Novel viruses have been emerging in CAFOs for years. Advocates say coronavirus should act as a wake-up call.
Novel viruses have been emerging in CAFOs for years. Advocates say coronavirus should act as a wake-up call.
May 29, 2020
COVID-19’s swift and deadly spread through America’s largest meatpacking plants has shone a bright light on the plight of vulnerable workers who are crowded into massive facilities to process the country’s beef, pork, and poultry.
Now, as the pandemic continues, activists, commentators, and policymakers are calling attention to another kind of crowding endemic to large-scale meat production—one that could lead to the emergence and spread of future viruses: the confinement of millions of U.S. farm animals.
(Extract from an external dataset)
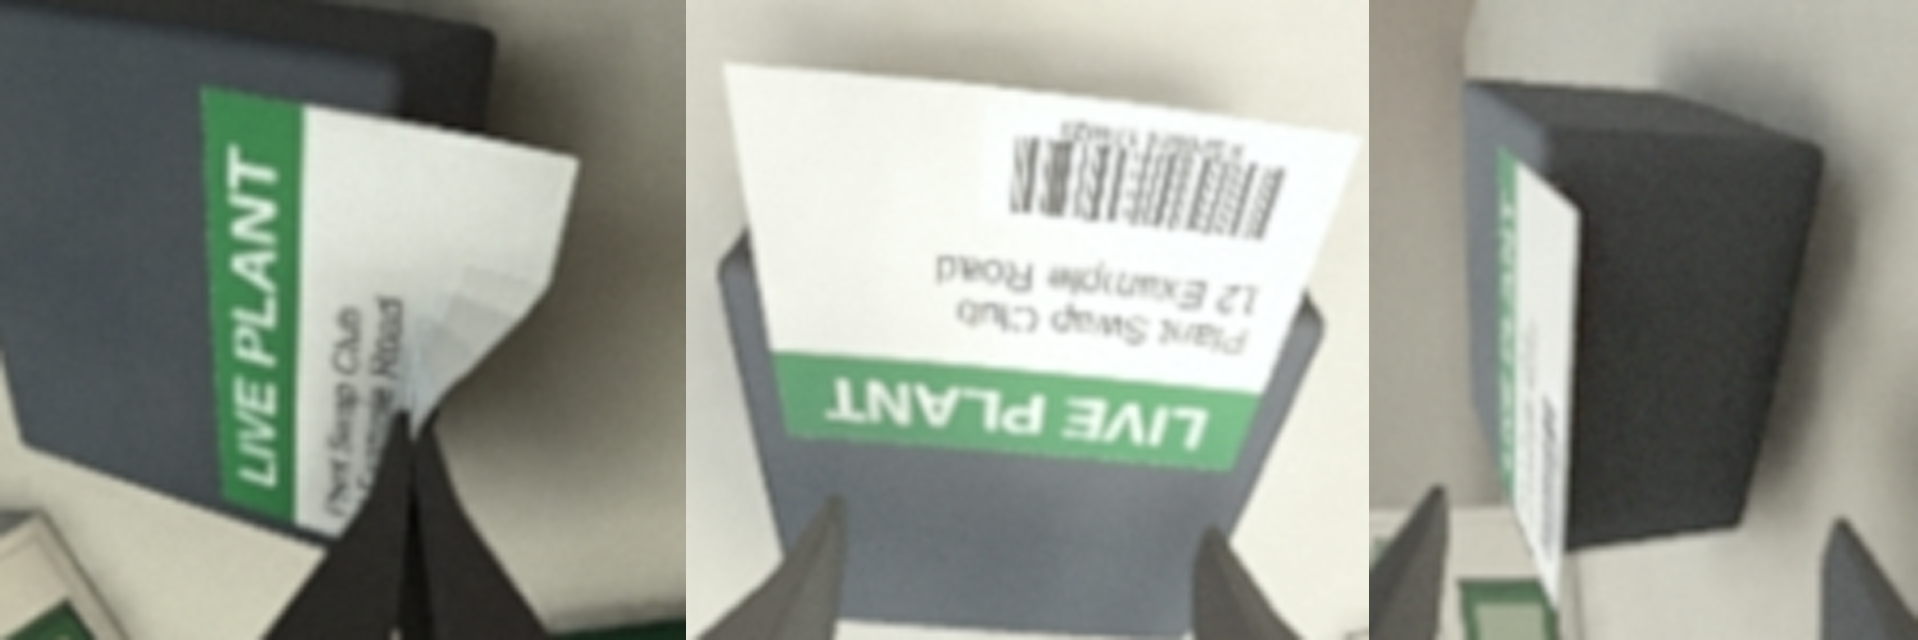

Most of the meat eaten globally is raised in concentrated animal feeding operations (or CAFOs), points out Krissy Kasserman, the factory farm organizing manager at Food & Water Watch, which maintains a map of all the large livestock operations in the U.S. “We have a lot of evidence that previous outbreaks have arisen in factory farms,” she says. “I think that in focusing our anger on wet markets, we’re ignoring the way that most people eat all around the world.”
As advocates and politicians call for policies that restrict and reduce the number of such operations, the threat of another pandemic tops their list of reasons.
In April, the Animal Legal Defense Fund called on Congress to restrict funding to factory farms in future stimulus bills and to instead allocate funds “toward incentivizing the institutional changes needed to reduce the threat of another virus gripping the U.S.”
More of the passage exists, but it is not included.